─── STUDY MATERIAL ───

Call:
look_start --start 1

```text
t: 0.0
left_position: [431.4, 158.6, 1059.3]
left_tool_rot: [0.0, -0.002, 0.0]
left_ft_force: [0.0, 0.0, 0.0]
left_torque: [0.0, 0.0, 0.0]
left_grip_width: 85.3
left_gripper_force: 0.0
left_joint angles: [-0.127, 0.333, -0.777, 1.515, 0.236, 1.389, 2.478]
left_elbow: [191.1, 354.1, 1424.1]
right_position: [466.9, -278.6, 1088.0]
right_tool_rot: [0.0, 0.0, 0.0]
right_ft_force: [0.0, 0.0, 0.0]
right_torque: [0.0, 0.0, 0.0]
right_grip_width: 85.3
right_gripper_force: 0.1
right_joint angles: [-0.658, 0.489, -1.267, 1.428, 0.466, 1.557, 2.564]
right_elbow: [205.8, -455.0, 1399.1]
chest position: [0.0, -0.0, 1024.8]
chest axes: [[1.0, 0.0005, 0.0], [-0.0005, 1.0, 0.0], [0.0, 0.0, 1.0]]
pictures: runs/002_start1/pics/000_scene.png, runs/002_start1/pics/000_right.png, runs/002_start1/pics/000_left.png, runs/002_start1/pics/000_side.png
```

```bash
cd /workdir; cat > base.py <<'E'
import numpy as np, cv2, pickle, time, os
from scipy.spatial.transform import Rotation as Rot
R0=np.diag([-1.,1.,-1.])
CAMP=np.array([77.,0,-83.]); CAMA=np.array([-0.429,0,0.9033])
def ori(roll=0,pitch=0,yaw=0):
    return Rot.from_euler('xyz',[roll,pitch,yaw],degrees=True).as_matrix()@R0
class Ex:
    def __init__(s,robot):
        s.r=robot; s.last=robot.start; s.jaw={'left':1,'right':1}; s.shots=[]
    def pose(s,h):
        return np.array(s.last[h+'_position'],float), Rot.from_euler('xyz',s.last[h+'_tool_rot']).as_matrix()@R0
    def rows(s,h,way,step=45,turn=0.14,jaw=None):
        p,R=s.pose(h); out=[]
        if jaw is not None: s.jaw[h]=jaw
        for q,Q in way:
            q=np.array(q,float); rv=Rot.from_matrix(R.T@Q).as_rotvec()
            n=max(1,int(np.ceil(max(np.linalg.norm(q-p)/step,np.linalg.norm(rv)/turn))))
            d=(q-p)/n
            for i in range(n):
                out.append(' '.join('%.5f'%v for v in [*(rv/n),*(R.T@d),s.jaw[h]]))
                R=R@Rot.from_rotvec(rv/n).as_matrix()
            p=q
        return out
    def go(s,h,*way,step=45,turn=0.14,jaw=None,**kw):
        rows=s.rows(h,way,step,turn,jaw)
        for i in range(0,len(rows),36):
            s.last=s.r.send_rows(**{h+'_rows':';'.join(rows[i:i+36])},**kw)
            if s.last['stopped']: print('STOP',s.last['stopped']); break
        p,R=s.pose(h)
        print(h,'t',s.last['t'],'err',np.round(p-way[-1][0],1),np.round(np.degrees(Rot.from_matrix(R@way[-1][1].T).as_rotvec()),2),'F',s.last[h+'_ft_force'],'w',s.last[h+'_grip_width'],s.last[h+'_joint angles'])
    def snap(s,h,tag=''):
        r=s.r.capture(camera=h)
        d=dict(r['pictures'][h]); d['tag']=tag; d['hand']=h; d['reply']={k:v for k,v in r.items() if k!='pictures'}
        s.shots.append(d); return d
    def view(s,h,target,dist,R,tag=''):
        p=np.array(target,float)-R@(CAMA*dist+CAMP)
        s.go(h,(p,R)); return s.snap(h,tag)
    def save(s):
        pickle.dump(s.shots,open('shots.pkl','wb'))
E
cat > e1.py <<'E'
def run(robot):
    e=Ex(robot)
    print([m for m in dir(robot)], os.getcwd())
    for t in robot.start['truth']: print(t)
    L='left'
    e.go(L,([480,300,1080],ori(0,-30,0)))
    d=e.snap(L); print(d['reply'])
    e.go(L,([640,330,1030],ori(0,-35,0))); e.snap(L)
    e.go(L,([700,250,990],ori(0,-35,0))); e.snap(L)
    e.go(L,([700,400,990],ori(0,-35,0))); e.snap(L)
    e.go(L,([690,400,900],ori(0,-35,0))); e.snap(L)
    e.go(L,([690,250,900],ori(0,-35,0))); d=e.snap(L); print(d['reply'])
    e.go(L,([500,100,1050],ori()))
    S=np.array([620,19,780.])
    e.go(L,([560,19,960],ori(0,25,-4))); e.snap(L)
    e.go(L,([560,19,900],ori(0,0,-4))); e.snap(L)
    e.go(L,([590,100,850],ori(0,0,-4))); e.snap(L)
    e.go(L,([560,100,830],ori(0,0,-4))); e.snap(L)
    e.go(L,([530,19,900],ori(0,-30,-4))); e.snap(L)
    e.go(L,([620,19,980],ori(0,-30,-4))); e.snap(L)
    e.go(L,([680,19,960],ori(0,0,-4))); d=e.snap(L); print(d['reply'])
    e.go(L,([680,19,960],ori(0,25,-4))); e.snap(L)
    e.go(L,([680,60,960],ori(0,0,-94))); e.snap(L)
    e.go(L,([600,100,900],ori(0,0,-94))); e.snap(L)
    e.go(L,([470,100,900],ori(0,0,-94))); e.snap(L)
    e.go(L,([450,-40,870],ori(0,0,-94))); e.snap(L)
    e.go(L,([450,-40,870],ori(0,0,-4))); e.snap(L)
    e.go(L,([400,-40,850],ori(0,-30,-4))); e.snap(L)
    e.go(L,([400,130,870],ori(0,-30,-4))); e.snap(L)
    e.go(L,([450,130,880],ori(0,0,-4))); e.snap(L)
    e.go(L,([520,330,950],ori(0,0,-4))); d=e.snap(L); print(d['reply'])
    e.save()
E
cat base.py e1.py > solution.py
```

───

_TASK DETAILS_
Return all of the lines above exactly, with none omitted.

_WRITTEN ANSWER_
Call:
look_start --start 1

```text
t: 0.0
left_position: [431.4, 158.6, 1059.3]
left_tool_rot: [0.0, -0.002, 0.0]
left_ft_force: [0.0, 0.0, 0.0]
left_torque: [0.0, 0.0, 0.0]
left_grip_width: 85.3
left_gripper_force: 0.0
left_joint angles: [-0.127, 0.333, -0.777, 1.515, 0.236, 1.389, 2.478]
left_elbow: [191.1, 354.1, 1424.1]
right_position: [466.9, -278.6, 1088.0]
right_tool_rot: [0.0, 0.0, 0.0]
right_ft_force: [0.0, 0.0, 0.0]
right_torque: [0.0, 0.0, 0.0]
right_grip_width: 85.3
right_gripper_force: 0.1
right_joint angles: [-0.658, 0.489, -1.267, 1.428, 0.466, 1.557, 2.564]
right_elbow: [205.8, -455.0, 1399.1]
chest position: [0.0, -0.0, 1024.8]
chest axes: [[1.0, 0.0005, 0.0], [-0.0005, 1.0, 0.0], [0.0, 0.0, 1.0]]
pictures: runs/002_start1/pics/000_scene.png, runs/002_start1/pics/000_right.png, runs/002_start1/pics/000_left.png, runs/002_start1/pics/000_side.png
```

```bash
cd /workdir; cat > base.py <<'E'
import numpy as np, cv2, pickle, time, os
from scipy.spatial.transform import Rotation as Rot
R0=np.diag([-1.,1.,-1.])
CAMP=np.array([77.,0,-83.]); CAMA=np.array([-0.429,0,0.9033])
def ori(roll=0,pitch=0,yaw=0):
    return Rot.from_euler('xyz',[roll,pitch,yaw],degrees=True).as_matrix()@R0
class Ex:
    def __init__(s,robot):
        s.r=robot; s.last=robot.start; s.jaw={'left':1,'right':1}; s.shots=[]
    def pose(s,h):
        return np.array(s.last[h+'_position'],float), Rot.from_euler('xyz',s.last[h+'_tool_rot']).as_matrix()@R0
    def rows(s,h,way,step=45,turn=0.14,jaw=None):
        p,R=s.pose(h); out=[]
        if jaw is not None: s.jaw[h]=jaw
        for q,Q in way:
            q=np.array(q,float); rv=Rot.from_matrix(R.T@Q).as_rotvec()
            n=max(1,int(np.ceil(max(np.linalg.norm(q-p)/step,np.linalg.norm(rv)/turn))))
            d=(q-p)/n
            for i in range(n):
                out.append(' '.join('%.5f'%v for v in [*(rv/n),*(R.T@d),s.jaw[h]]))
                R=R@Rot.from_rotvec(rv/n).as_matrix()
            p=q
        return out
    def go(s,h,*way,step=45,turn=0.14,jaw=None,**kw):
        rows=s.rows(h,way,step,turn,jaw)
        for i in range(0,len(rows),36):
            s.last=s.r.send_rows(**{h+'_rows':';'.join(rows[i:i+36])},**kw)
            if s.last['stopped']: print('STOP',s.last['stopped']); break
        p,R=s.pose(h)
        print(h,'t',s.last['t'],'err',np.round(p-way[-1][0],1),np.round(np.degrees(Rot.from_matrix(R@way[-1][1].T).as_rotvec()),2),'F',s.last[h+'_ft_force'],'w',s.last[h+'_grip_width'],s.last[h+'_joint angles'])
    def snap(s,h,tag=''):
        r=s.r.capture(camera=h)
        d=dict(r['pictures'][h]); d['tag']=tag; d['hand']=h; d['reply']={k:v for k,v in r.items() if k!='pictures'}
        s.shots.append(d); return d
    def view(s,h,target,dist,R,tag=''):
        p=np.array(target,float)-R@(CAMA*dist+CAMP)
        s.go(h,(p,R)); return s.snap(h,tag)
    def save(s):
        pickle.dump(s.shots,open('shots.pkl','wb'))
E
cat > e1.py <<'E'
def run(robot):
    e=Ex(robot)
    print([m for m in dir(robot)], os.getcwd())
    for t in robot.start['truth']: print(t)
    L='left'
    e.go(L,([480,300,1080],ori(0,-30,0)))
    d=e.snap(L); print(d['reply'])
    e.go(L,([640,330,1030],ori(0,-35,0))); e.snap(L)
    e.go(L,([700,250,990],ori(0,-35,0))); e.snap(L)
    e.go(L,([700,400,990],ori(0,-35,0))); e.snap(L)
    e.go(L,([690,400,900],ori(0,-35,0))); e.snap(L)
    e.go(L,([690,250,900],ori(0,-35,0))); d=e.snap(L); print(d['reply'])
    e.go(L,([500,100,1050],ori()))
    S=np.array([620,19,780.])
    e.go(L,([560,19,960],ori(0,25,-4))); e.snap(L)
    e.go(L,([560,19,900],ori(0,0,-4))); e.snap(L)
    e.go(L,([590,100,850],ori(0,0,-4))); e.snap(L)
    e.go(L,([560,100,830],ori(0,0,-4))); e.snap(L)
    e.go(L,([530,19,900],ori(0,-30,-4))); e.snap(L)
    e.go(L,([620,19,980],ori(0,-30,-4))); e.snap(L)
    e.go(L,([680,19,960],ori(0,0,-4))); d=e.snap(L); print(d['reply'])
    e.go(L,([680,19,960],ori(0,25,-4))); e.snap(L)
    e.go(L,([680,60,960],ori(0,0,-94))); e.snap(L)
    e.go(L,([600,100,900],ori(0,0,-94))); e.snap(L)
    e.go(L,([470,100,900],ori(0,0,-94))); e.snap(L)
    e.go(L,([450,-40,870],ori(0,0,-94))); e.snap(L)
    e.go(L,([450,-40,870],ori(0,0,-4))); e.snap(L)
    e.go(L,([400,-40,850],ori(0,-30,-4))); e.snap(L)
    e.go(L,([400,130,870],ori(0,-30,-4))); e.snap(L)
    e.go(L,([450,130,880],ori(0,0,-4))); e.snap(L)
    e.go(L,([520,330,950],ori(0,0,-4))); d=e.snap(L); print(d['reply'])
    e.save()
E
cat base.py e1.py > solution.py
```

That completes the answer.